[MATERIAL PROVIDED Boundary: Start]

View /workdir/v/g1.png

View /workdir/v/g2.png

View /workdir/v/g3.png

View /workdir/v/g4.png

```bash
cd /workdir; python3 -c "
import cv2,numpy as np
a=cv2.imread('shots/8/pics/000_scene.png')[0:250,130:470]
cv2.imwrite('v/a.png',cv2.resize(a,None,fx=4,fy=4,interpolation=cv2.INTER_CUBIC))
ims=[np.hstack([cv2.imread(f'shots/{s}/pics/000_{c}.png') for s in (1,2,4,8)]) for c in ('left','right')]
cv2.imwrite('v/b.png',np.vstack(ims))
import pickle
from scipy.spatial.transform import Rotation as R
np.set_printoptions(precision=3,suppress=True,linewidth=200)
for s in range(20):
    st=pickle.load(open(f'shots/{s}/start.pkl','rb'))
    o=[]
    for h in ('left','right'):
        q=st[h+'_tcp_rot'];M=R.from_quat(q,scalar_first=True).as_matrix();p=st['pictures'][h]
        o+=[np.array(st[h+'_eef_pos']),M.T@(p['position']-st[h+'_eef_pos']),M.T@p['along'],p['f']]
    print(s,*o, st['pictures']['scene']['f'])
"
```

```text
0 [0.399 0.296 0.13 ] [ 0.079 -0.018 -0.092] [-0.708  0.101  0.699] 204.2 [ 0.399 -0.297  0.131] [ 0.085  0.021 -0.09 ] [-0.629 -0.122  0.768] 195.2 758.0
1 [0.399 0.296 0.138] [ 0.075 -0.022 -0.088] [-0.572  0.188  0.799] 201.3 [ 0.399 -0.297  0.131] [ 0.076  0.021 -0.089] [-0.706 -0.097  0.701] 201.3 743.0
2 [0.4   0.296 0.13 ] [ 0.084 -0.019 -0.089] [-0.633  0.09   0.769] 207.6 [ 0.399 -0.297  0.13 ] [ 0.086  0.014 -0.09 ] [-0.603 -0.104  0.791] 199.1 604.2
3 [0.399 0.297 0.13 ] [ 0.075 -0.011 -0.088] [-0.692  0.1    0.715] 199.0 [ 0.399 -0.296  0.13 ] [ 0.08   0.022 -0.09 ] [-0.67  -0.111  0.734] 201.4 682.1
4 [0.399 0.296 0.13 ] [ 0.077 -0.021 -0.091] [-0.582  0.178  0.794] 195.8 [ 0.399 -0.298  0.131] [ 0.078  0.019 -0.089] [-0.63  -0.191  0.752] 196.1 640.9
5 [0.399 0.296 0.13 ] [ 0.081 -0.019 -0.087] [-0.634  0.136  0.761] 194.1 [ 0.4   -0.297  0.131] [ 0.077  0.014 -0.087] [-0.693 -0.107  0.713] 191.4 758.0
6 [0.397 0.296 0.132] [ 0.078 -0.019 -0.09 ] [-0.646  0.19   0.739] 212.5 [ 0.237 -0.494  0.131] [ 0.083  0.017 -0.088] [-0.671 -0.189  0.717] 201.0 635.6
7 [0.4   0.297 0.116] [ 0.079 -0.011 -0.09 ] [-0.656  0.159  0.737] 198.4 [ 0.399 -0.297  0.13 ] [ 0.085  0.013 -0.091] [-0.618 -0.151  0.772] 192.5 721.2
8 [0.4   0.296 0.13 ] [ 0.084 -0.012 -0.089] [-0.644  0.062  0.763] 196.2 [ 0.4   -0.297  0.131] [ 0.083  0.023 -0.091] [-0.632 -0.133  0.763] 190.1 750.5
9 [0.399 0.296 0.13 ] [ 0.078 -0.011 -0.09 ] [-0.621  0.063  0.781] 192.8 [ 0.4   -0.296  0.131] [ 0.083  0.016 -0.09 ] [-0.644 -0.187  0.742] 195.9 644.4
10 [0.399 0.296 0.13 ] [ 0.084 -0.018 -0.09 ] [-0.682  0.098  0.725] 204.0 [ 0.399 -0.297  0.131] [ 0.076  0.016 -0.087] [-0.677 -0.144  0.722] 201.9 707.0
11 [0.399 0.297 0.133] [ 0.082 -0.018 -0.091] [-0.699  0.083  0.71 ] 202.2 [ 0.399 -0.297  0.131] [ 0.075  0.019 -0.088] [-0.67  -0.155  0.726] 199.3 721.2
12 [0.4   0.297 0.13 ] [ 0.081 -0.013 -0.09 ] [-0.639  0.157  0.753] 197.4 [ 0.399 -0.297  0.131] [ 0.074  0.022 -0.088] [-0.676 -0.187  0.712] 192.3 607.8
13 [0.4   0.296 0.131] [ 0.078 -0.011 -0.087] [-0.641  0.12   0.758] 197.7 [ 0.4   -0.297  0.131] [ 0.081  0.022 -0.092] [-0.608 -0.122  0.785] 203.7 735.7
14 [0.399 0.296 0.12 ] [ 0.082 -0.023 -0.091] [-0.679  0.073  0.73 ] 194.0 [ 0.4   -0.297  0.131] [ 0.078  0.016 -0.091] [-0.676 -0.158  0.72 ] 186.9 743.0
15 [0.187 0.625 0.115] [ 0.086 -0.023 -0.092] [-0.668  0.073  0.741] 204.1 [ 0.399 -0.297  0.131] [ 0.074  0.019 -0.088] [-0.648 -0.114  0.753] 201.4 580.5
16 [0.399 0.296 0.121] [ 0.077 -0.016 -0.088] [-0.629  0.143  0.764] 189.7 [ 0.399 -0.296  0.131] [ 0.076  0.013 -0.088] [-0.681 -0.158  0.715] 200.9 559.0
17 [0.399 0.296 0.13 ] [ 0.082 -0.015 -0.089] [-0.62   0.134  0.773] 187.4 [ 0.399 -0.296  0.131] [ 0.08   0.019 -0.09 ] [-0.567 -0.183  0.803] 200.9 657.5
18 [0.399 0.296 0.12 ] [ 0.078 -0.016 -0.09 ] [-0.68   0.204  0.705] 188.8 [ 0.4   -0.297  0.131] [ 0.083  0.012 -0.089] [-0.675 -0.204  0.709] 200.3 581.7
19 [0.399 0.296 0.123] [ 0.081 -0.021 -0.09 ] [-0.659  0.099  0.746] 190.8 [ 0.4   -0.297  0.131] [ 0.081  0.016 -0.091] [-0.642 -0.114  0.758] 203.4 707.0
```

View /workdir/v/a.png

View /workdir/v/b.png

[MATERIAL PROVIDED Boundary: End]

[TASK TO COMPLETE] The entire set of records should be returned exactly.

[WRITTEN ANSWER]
View /workdir/v/g1.png

View /workdir/v/g2.png

View /workdir/v/g3.png

View /workdir/v/g4.png

```bash
cd /workdir; python3 -c "
import cv2,numpy as np
a=cv2.imread('shots/8/pics/000_scene.png')[0:250,130:470]
cv2.imwrite('v/a.png',cv2.resize(a,None,fx=4,fy=4,interpolation=cv2.INTER_CUBIC))
ims=[np.hstack([cv2.imread(f'shots/{s}/pics/000_{c}.png') for s in (1,2,4,8)]) for c in ('left','right')]
cv2.imwrite('v/b.png',np.vstack(ims))
import pickle
from scipy.spatial.transform import Rotation as R
np.set_printoptions(precision=3,suppress=True,linewidth=200)
for s in range(20):
    st=pickle.load(open(f'shots/{s}/start.pkl','rb'))
    o=[]
    for h in ('left','right'):
        q=st[h+'_tcp_rot'];M=R.from_quat(q,scalar_first=True).as_matrix();p=st['pictures'][h]
        o+=[np.array(st[h+'_eef_pos']),M.T@(p['position']-st[h+'_eef_pos']),M.T@p['along'],p['f']]
    print(s,*o, st['pictures']['scene']['f'])
"
```

```text
0 [0.399 0.296 0.13 ] [ 0.079 -0.018 -0.092] [-0.708  0.101  0.699] 204.2 [ 0.399 -0.297  0.131] [ 0.085  0.021 -0.09 ] [-0.629 -0.122  0.768] 195.2 758.0
1 [0.399 0.296 0.138] [ 0.075 -0.022 -0.088] [-0.572  0.188  0.799] 201.3 [ 0.399 -0.297  0.131] [ 0.076  0.021 -0.089] [-0.706 -0.097  0.701] 201.3 743.0
2 [0.4   0.296 0.13 ] [ 0.084 -0.019 -0.089] [-0.633  0.09   0.769] 207.6 [ 0.399 -0.297  0.13 ] [ 0.086  0.014 -0.09 ] [-0.603 -0.104  0.791] 199.1 604.2
3 [0.399 0.297 0.13 ] [ 0.075 -0.011 -0.088] [-0.692  0.1    0.715] 199.0 [ 0.399 -0.296  0.13 ] [ 0.08   0.022 -0.09 ] [-0.67  -0.111  0.734] 201.4 682.1
4 [0.399 0.296 0.13 ] [ 0.077 -0.021 -0.091] [-0.582  0.178  0.794] 195.8 [ 0.399 -0.298  0.131] [ 0.078  0.019 -0.089] [-0.63  -0.191  0.752] 196.1 640.9
5 [0.399 0.296 0.13 ] [ 0.081 -0.019 -0.087] [-0.634  0.136  0.761] 194.1 [ 0.4   -0.297  0.131] [ 0.077  0.014 -0.087] [-0.693 -0.107  0.713] 191.4 758.0
6 [0.397 0.296 0.132] [ 0.078 -0.019 -0.09 ] [-0.646  0.19   0.739] 212.5 [ 0.237 -0.494  0.131] [ 0.083  0.017 -0.088] [-0.671 -0.189  0.717] 201.0 635.6
7 [0.4   0.297 0.116] [ 0.079 -0.011 -0.09 ] [-0.656  0.159  0.737] 198.4 [ 0.399 -0.297  0.13 ] [ 0.085  0.013 -0.091] [-0.618 -0.151  0.772] 192.5 721.2
8 [0.4   0.296 0.13 ] [ 0.084 -0.012 -0.089] [-0.644  0.062  0.763] 196.2 [ 0.4   -0.297  0.131] [ 0.083  0.023 -0.091] [-0.632 -0.133  0.763] 190.1 750.5
9 [0.399 0.296 0.13 ] [ 0.078 -0.011 -0.09 ] [-0.621  0.063  0.781] 192.8 [ 0.4   -0.296  0.131] [ 0.083  0.016 -0.09 ] [-0.644 -0.187  0.742] 195.9 644.4
10 [0.399 0.296 0.13 ] [ 0.084 -0.018 -0.09 ] [-0.682  0.098  0.725] 204.0 [ 0.399 -0.297  0.131] [ 0.076  0.016 -0.087] [-0.677 -0.144  0.722] 201.9 707.0
11 [0.399 0.297 0.133] [ 0.082 -0.018 -0.091] [-0.699  0.083  0.71 ] 202.2 [ 0.399 -0.297  0.131] [ 0.075  0.019 -0.088] [-0.67  -0.155  0.726] 199.3 721.2
12 [0.4   0.297 0.13 ] [ 0.081 -0.013 -0.09 ] [-0.639  0.157  0.753] 197.4 [ 0.399 -0.297  0.131] [ 0.074  0.022 -0.088] [-0.676 -0.187  0.712] 192.3 607.8
13 [0.4   0.296 0.131] [ 0.078 -0.011 -0.087] [-0.641  0.12   0.758] 197.7 [ 0.4   -0.297  0.131] [ 0.081  0.022 -0.092] [-0.608 -0.122  0.785] 203.7 735.7
14 [0.399 0.296 0.12 ] [ 0.082 -0.023 -0.091] [-0.679  0.073  0.73 ] 194.0 [ 0.4   -0.297  0.131] [ 0.078  0.016 -0.091] [-0.676 -0.158  0.72 ] 186.9 743.0
15 [0.187 0.625 0.115] [ 0.086 -0.023 -0.092] [-0.668  0.073  0.741] 204.1 [ 0.399 -0.297  0.131] [ 0.074  0.019 -0.088] [-0.648 -0.114  0.753] 201.4 580.5
16 [0.399 0.296 0.121] [ 0.077 -0.016 -0.088] [-0.629  0.143  0.764] 189.7 [ 0.399 -0.296  0.131] [ 0.076  0.013 -0.088] [-0.681 -0.158  0.715] 200.9 559.0
17 [0.399 0.296 0.13 ] [ 0.082 -0.015 -0.089] [-0.62   0.134  0.773] 187.4 [ 0.399 -0.296  0.131] [ 0.08   0.019 -0.09 ] [-0.567 -0.183  0.803] 200.9 657.5
18 [0.399 0.296 0.12 ] [ 0.078 -0.016 -0.09 ] [-0.68   0.204  0.705] 188.8 [ 0.4   -0.297  0.131] [ 0.083  0.012 -0.089] [-0.675 -0.204  0.709] 200.3 581.7
19 [0.399 0.296 0.123] [ 0.081 -0.021 -0.09 ] [-0.659  0.099  0.746] 190.8 [ 0.4   -0.297  0.131] [ 0.081  0.016 -0.091] [-0.642 -0.114  0.758] 203.4 707.0
```

View /workdir/v/a.png

View /workdir/v/b.png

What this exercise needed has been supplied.